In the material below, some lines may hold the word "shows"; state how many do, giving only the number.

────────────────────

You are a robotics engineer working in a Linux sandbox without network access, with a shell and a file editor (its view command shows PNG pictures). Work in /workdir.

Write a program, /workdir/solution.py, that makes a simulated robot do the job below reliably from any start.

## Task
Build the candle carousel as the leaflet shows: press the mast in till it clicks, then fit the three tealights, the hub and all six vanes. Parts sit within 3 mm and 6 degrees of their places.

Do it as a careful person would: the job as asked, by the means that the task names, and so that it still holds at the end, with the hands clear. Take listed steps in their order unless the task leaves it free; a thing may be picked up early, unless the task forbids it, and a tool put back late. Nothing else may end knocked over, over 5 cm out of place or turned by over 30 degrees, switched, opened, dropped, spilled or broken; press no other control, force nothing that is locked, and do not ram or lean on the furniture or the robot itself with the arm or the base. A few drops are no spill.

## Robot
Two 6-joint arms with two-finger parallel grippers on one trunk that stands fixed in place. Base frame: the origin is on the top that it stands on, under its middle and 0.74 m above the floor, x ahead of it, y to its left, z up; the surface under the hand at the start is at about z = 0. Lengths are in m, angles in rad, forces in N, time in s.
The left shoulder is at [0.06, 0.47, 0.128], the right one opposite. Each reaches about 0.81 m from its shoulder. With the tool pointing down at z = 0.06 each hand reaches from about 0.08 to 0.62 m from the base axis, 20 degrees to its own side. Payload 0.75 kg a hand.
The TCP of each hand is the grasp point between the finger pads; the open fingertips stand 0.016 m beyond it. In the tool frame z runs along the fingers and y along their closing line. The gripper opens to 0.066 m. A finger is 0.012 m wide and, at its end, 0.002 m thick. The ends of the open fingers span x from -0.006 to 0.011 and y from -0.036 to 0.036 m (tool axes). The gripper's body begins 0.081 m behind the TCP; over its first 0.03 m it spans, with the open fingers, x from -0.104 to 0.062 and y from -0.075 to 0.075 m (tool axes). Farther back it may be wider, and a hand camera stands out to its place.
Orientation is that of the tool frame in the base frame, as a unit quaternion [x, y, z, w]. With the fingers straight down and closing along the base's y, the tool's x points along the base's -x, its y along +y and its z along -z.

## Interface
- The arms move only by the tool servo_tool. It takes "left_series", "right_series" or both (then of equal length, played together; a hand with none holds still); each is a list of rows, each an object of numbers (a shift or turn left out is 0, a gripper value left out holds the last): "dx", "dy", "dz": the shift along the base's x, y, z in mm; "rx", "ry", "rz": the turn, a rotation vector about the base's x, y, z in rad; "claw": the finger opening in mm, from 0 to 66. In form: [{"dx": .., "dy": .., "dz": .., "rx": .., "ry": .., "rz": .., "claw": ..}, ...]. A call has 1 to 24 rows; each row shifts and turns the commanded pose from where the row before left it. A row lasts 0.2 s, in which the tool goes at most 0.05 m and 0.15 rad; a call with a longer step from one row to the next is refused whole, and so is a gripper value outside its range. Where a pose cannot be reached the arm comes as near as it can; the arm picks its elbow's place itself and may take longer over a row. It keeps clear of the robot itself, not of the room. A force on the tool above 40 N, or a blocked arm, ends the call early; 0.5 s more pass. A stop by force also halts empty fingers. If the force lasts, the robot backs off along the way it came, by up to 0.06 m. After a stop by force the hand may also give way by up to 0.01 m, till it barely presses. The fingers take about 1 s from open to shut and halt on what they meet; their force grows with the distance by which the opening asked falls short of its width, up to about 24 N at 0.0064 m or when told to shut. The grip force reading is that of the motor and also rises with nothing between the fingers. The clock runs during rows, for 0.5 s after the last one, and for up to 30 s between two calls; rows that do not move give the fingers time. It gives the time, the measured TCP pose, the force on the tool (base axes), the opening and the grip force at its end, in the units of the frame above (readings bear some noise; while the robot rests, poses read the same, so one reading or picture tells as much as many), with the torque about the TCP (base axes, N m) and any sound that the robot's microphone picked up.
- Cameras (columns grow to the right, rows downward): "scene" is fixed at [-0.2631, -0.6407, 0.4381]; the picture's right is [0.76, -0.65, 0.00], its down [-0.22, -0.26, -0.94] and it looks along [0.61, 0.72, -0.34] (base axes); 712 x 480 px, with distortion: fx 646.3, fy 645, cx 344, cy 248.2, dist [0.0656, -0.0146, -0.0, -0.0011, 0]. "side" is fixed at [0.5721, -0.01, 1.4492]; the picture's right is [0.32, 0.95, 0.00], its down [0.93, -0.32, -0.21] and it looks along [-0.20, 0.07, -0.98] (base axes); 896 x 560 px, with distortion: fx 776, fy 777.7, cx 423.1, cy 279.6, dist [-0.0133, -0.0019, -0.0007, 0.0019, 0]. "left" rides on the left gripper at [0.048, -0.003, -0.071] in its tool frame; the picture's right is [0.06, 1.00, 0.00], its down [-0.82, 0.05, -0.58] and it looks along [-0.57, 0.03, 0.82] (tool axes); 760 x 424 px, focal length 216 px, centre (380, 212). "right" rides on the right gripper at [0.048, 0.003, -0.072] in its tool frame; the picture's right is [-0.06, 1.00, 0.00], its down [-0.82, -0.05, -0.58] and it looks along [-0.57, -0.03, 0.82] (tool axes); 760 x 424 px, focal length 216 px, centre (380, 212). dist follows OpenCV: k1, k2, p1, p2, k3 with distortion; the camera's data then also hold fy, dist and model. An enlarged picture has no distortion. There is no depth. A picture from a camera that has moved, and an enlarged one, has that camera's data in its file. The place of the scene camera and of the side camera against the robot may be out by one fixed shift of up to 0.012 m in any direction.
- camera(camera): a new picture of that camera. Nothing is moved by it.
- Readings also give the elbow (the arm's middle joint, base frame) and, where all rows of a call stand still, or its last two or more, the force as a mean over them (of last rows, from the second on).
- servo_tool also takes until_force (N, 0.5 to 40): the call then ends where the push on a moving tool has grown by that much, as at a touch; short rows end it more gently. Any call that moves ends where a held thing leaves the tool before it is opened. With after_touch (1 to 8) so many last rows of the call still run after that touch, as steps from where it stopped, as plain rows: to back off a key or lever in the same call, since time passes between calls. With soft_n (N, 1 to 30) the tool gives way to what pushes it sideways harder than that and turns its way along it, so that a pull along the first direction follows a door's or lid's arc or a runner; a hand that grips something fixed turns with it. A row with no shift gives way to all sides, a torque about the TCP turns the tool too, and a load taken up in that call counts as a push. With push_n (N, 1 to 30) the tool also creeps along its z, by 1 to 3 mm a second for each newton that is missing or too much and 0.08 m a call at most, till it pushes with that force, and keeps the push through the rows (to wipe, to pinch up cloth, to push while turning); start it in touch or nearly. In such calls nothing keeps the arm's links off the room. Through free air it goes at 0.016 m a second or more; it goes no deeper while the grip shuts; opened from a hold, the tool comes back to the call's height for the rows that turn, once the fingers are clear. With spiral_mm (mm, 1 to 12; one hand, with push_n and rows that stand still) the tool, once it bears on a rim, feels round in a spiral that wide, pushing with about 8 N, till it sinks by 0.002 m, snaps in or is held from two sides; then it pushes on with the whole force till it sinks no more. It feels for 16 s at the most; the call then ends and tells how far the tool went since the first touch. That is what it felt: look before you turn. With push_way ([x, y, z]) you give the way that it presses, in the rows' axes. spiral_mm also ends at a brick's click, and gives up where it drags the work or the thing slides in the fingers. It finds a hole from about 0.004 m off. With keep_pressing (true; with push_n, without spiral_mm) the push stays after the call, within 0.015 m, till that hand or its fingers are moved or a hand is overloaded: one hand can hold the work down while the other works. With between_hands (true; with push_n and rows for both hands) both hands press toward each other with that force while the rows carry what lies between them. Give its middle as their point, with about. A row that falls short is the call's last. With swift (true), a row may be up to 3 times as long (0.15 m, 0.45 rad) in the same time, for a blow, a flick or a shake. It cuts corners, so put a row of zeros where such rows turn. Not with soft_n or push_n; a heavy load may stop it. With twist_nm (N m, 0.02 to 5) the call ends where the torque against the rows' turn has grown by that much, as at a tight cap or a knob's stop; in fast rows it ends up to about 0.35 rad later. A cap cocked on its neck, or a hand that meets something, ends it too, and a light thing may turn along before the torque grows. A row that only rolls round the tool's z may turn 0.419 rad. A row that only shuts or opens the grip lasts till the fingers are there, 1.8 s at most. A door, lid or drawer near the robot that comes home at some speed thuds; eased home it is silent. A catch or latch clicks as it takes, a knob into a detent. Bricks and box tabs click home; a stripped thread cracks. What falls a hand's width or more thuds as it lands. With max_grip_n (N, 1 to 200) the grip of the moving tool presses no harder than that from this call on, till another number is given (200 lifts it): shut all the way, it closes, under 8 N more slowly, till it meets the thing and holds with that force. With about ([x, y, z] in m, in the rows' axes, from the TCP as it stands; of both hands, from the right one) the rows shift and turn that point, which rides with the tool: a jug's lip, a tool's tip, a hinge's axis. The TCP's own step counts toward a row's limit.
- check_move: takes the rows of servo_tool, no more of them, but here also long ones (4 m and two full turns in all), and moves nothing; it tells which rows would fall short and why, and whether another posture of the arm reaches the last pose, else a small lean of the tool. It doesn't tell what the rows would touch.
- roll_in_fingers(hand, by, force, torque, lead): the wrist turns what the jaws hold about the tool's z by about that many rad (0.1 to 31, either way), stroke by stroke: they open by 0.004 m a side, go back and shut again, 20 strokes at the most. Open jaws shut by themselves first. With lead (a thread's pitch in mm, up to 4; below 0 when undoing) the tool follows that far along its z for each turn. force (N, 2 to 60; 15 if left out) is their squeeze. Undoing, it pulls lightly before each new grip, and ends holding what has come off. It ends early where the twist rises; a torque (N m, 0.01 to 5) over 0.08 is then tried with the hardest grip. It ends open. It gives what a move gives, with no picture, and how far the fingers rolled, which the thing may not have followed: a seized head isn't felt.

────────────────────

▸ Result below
2